Global residential inverter market uncertainties

SMA’s financial difficulties could prove a significant moment in the PV industry. SMA Solar was the largest inverter manufacturer by revenue in 2016, with a 20% leading market share. By August 2023, the company was the sixth-largest firm in the world, according to rankings from Wood Mackenzie. Chinese giants Huawei and Sungrow had become the largest players by far.

Companies in the residential and small-scale solar inverter market have been making negative headlines recently. Israel-headquartered inverter producer SolarEdge saw its CEO step down in August to aid in the company’s “recovery” from back-to-back drops in quarterly revenues and shipments.
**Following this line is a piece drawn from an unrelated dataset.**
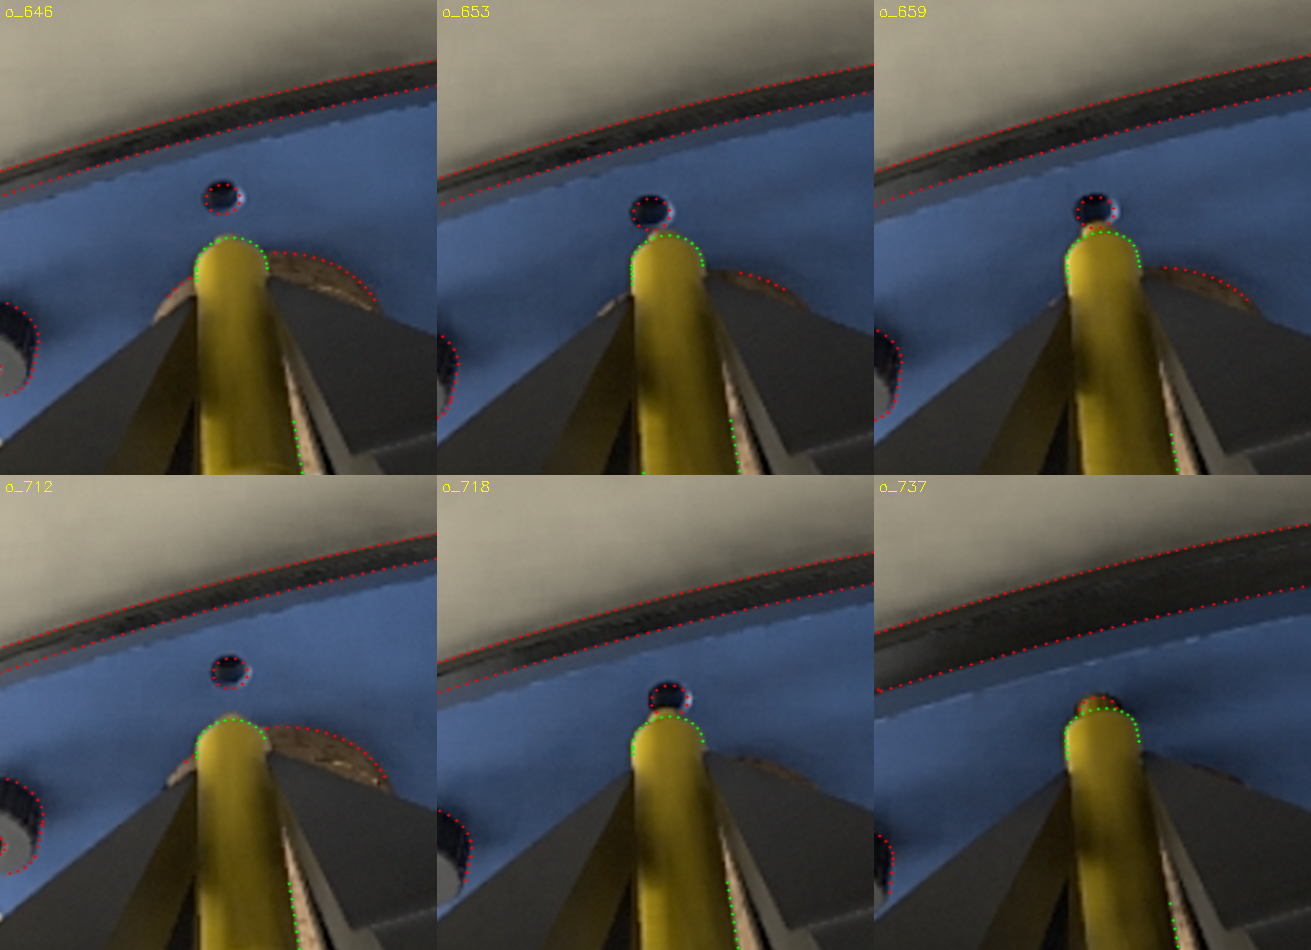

And more recently, US microinverter producer Enphase announced 500 job cuts and saw its shipments collapse as a result of the slow US residential market and policy changes in Europe.

In its quarterly statement for January-September 2024, SMA Solar said it expects the European residential and C&I markets to “stagnate” after 2024. It said that government subsidies for PV systems will be largely phased out across Europe in the coming years, while the utility-scale sector will continue to grow.

SMA also identified a shift towards energy storage systems and self-consumption in the residential and C&I markets. This often goes hand in hand with phasing out direct government support for distributed PV, as high penetration of small-scale solar can eventually put a strain on the electricity grid and power pricing. As was the case in Poland over the last year (premium access), government support shifted away from residential PV and towards utility-scale projects as the explosion of small-scale systems began to put strain on the distribution grid.